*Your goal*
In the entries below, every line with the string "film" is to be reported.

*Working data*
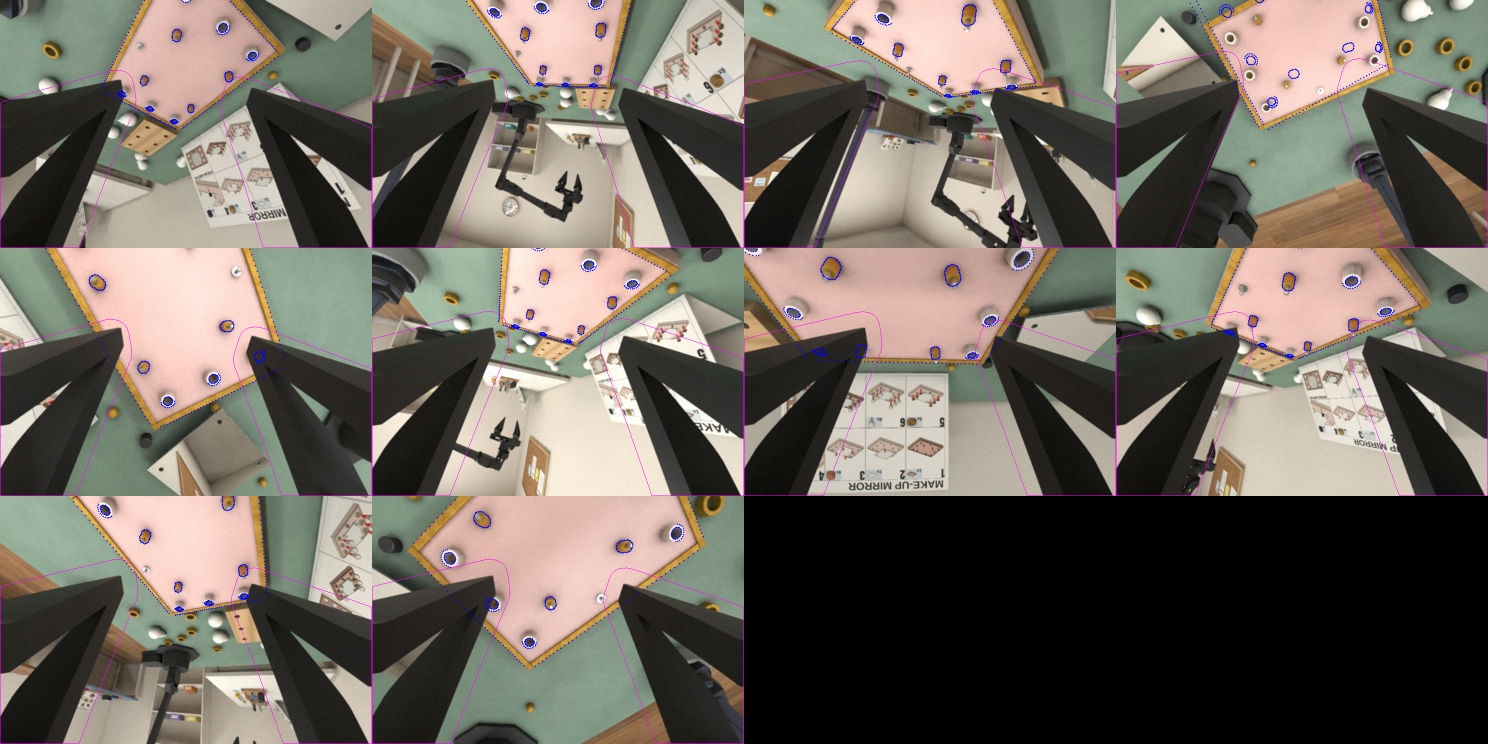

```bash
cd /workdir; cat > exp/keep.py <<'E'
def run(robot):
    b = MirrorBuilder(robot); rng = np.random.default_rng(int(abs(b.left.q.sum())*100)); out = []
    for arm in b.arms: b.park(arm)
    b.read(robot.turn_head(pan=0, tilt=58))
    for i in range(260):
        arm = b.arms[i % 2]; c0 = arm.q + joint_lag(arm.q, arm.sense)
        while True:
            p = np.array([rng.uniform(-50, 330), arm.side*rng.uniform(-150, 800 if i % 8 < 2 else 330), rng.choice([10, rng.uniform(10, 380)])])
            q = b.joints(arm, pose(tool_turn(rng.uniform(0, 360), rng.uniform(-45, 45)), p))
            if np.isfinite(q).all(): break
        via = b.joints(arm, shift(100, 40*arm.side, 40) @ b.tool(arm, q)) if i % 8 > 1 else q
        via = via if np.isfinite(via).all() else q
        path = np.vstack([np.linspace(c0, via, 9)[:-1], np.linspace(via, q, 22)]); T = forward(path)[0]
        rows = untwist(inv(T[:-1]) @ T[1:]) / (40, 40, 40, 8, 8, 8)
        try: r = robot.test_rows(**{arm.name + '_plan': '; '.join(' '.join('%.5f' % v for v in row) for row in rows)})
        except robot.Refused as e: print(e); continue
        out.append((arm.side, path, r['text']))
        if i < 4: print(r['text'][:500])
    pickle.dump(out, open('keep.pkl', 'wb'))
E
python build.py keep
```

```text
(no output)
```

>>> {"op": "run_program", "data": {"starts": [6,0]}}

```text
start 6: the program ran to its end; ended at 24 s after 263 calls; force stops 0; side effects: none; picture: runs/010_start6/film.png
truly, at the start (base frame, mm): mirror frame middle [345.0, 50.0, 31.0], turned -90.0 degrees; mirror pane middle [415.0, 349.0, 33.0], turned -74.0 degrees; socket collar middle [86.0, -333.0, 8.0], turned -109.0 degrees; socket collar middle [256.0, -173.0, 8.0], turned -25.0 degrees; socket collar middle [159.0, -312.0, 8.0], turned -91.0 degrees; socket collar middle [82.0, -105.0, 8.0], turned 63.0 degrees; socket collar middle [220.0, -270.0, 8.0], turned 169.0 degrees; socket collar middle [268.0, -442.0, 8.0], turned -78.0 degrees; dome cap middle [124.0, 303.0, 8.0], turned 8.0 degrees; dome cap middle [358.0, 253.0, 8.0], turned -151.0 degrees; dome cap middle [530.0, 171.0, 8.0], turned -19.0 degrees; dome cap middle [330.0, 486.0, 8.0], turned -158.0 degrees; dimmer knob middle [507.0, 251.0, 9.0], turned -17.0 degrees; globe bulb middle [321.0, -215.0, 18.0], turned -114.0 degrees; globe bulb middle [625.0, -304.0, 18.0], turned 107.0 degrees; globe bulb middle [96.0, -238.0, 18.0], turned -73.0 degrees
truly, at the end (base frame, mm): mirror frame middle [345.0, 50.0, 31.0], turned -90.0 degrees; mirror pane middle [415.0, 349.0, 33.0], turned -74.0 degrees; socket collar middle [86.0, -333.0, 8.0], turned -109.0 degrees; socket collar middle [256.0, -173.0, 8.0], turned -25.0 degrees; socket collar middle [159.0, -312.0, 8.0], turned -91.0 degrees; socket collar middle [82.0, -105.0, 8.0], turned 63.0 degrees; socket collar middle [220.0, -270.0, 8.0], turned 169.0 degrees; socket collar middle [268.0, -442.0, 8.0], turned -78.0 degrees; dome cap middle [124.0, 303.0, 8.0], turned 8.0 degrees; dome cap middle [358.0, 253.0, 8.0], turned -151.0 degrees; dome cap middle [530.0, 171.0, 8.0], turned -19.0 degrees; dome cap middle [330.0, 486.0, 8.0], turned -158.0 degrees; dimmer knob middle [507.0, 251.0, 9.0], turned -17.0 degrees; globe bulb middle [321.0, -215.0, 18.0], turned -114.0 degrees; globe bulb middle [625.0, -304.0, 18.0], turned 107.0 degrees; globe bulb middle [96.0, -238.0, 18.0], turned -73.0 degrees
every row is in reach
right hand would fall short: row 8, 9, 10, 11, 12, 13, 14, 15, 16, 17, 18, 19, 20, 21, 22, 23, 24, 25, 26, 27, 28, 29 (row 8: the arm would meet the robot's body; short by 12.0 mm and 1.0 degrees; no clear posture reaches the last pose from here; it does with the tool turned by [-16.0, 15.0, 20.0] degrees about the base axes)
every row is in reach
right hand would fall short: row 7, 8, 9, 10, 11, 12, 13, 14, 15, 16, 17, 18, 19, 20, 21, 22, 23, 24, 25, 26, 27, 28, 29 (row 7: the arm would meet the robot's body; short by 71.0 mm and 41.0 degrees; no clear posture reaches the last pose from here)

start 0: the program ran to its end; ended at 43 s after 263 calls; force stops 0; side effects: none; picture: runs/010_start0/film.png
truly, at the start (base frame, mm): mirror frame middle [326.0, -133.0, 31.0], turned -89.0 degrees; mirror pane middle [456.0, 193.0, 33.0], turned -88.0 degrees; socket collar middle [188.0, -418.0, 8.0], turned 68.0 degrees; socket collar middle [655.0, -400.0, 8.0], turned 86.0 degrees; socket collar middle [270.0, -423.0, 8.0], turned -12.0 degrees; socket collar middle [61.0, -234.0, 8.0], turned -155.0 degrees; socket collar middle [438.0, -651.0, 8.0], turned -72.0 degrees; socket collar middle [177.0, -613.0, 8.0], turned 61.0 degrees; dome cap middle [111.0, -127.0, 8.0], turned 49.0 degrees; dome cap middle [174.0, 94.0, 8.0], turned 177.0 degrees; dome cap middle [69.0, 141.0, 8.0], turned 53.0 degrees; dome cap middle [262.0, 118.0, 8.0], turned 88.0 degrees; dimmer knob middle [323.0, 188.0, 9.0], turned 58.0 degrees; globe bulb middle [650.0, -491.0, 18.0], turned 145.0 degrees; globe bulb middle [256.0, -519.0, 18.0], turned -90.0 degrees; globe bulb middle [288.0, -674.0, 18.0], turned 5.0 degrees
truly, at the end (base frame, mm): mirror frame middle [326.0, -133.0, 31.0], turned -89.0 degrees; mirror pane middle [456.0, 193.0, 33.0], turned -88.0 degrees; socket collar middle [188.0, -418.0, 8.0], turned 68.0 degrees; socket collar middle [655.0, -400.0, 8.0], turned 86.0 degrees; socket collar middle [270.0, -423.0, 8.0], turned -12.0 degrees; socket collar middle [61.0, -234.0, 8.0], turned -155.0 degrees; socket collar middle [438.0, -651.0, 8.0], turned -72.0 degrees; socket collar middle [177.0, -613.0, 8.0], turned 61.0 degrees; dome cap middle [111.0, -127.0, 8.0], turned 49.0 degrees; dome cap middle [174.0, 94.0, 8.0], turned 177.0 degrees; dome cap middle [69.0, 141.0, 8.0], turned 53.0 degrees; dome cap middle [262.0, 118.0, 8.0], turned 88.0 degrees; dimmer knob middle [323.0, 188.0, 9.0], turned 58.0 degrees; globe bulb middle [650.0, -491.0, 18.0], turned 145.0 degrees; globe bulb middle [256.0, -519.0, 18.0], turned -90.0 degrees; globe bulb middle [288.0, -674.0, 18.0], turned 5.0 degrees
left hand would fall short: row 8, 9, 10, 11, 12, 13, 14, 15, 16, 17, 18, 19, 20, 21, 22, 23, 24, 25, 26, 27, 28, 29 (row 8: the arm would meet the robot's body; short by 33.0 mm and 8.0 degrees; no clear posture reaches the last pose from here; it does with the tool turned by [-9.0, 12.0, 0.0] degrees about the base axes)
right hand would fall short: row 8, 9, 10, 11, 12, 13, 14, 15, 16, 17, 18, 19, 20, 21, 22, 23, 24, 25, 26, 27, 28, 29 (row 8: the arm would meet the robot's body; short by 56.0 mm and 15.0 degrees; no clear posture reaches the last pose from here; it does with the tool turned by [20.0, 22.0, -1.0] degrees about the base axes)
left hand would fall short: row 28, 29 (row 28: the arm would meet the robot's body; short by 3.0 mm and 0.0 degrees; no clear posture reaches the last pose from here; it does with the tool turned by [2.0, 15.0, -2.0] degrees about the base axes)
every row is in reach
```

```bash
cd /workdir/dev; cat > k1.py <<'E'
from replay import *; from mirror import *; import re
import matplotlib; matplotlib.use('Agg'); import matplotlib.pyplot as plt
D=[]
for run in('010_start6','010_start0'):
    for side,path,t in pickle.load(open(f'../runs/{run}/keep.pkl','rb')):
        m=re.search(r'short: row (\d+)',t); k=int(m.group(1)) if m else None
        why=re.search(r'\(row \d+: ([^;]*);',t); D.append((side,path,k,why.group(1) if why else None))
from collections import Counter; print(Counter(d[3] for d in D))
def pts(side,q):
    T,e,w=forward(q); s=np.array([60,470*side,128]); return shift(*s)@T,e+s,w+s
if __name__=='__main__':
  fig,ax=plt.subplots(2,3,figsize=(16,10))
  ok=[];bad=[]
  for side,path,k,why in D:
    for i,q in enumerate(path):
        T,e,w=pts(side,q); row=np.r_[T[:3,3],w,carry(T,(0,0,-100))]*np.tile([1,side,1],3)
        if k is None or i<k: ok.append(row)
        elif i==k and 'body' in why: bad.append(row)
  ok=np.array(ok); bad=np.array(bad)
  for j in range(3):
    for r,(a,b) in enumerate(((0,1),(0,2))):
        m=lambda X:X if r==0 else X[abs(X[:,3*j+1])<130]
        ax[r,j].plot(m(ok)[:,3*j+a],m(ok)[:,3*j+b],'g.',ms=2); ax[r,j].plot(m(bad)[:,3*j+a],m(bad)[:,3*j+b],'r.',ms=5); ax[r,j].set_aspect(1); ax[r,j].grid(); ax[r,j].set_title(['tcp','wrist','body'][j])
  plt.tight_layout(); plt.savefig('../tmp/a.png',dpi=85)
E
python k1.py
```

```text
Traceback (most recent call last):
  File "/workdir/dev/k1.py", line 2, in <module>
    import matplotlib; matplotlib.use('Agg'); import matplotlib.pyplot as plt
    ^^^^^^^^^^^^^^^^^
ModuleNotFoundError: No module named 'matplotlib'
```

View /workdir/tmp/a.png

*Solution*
start 6: the program ran to its end; ended at 24 s after 263 calls; force stops 0; side effects: none; picture: runs/010_start6/film.png
start 0: the program ran to its end; ended at 43 s after 263 calls; force stops 0; side effects: none; picture: runs/010_start0/film.png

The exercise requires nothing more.